We could be selective and only make views for certain frame types that are opaque. I'm not sure I see the value in that, except that it means we can ignore some bugs that are revealed by making all frame types eligible for having views. IMHO it is much cleaner to have no arbitrary restrictions on which frames can have views and which cannot; since we use views in several different circumstances, such restrictions will constantly come back to bite us. There are a number of places in the code that simply assume certain frames do not have associated views, and therefore break (typically because they forget to sync the view with the frame after reflow). I tracked down a lot of them and they were easy to fix once I understood the code and how reflows (or equivalent frame state changes) were being performed. Other than frame/view synchronization, I encountered problems with selection and mouse capture. Currently selection and mouse capture depend on which frames have views; typically you can't select content that's outside the view containing the start of the selection. This seems very wrong because whether the system needs a view for a frame or not should have no impact on selection behaviour. I had some patches that make selection independent of view structure. They seemed to work well.

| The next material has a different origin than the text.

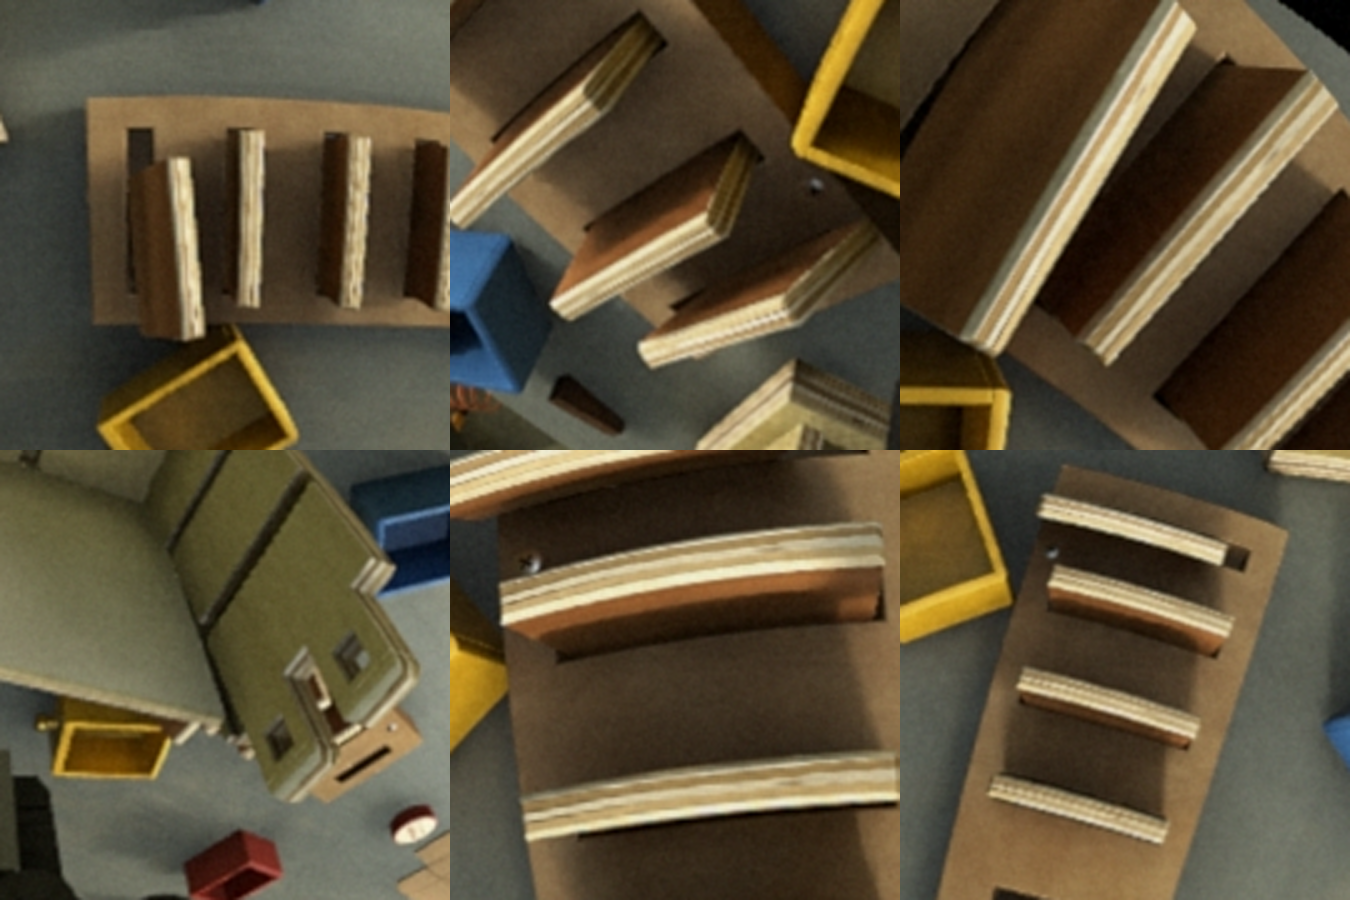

is the comment about bringing mac in line with other platform's dirty rect painting still applicable? if this is topPerf, should we change the bug to that and then have dcone fix for 0.9?
ok, well, taking back so it doesn't fall off the radar.
Assignee: dcone → pinkerton
Status: ASSIGNED → NEW
Target Milestone: Future → mozilla0.9
roc? kmcclusk? can you respond to my last question?
Status: NEW → ASSIGNED
"Mac painting should do what happens on the other platforms: as each child window is asked to paint the area it intersects with the damage region, subtract that painted area from the damage region before passing to the next child window in z-order" Looking at the paint logic for Mac it looks like it is capable of rendering from front to back but there are some bugs which prevent us from doing this according to a comment in the code which sets up the front to back rendering. In addition it doesn't look like it has any logic to subtract the currently rendered child window from the clipregion when rendering from front to back. The current code just cycles through the child windows from back to front intersecting their rect with the damage rect and painting them. http://lxr.mozilla.org/seamonkey/source/widget/src/mac/nsWindow.cpp#1628 email@example.com is currently overloaded with printing issues. Maybe Waqar can take a look?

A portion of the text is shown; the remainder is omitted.